Another new stamp available from Tallents House is the Wales 1st class from cylinder C3 printed on 30/01/19.  The stamp appears to be bluer than the C2 printing, but is not significant enough for catalogue listing.  If any readers require singles, cylinder blocks of date blocks, please contact me by email - see at top right.

New Checklist
All the latest changes, new stamps and Concise number changes, have been incorporated into the latest - and I know, long-awaited, version of our Machin Checklist.  Download it from the usual Dropbox here or at the link on the right.

Because of some confusion over terminology, especially of colour names, I am thinking of using the Stanley Gibbons colour names in future versions of the Checklist, only modifying them where I think it necessary to distinguish different printings.  I welcome users' views on this.  One thing I won't be doing is using Royal Mail colour names, although these may be added in a separate table.

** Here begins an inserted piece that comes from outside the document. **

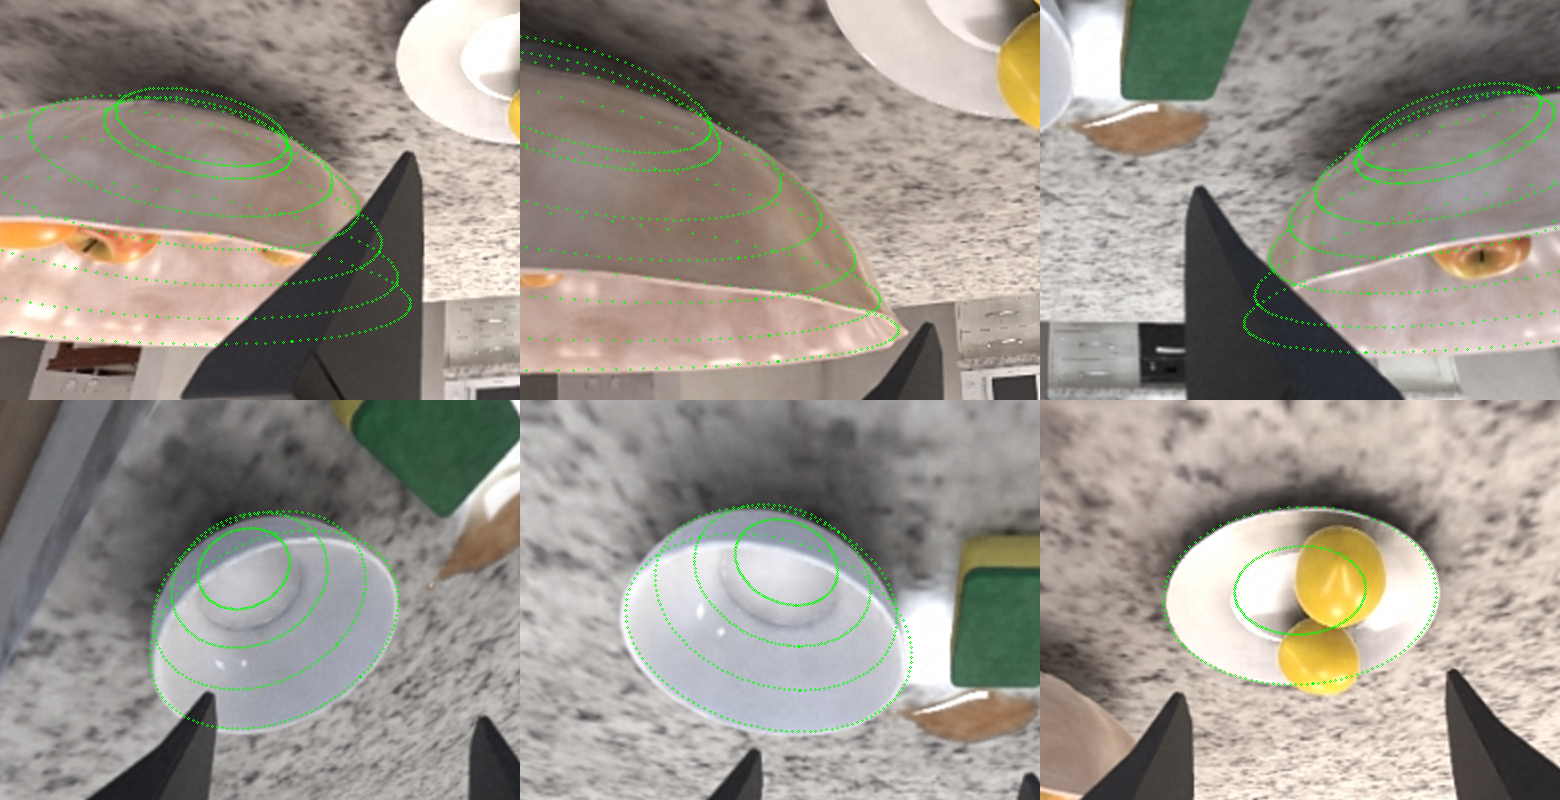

As always I can't guarantee that there are no mistakes in the new version and I welcome all contributions to make it more accurate.

Monday, 17 June 2019

When the ink runs out, you get a different type of impression.

Long-term readers will recall the introduction in 2015 of this new wavy line self-inking handstamp which was supposed to eliminate or reduce pen-cancels.

As with counter date stamps the unit contains an ink-pad which, over time, requires re-inking, or replacing.  If you can't get any ink, what then... ?  You give up and reach for the pen!

Or, as with this example, you bang it onto an ordinary ink pad, as used for the packet handstamps, which produces a new variant of the wavy lines:

I have seen one other like this, which I can't now find.  Either somebody asked on a forum over the weekend, or it was an email which I have lost.  Either way, my apologies and I hope you are reading here, as this explains your question.

Update:  I've now found the other example, which is peculiar!  It looks as if the user initially used it without pushing down the centre to get the wavy lines, and so just got the frame.  Then used it again with the device pushed down.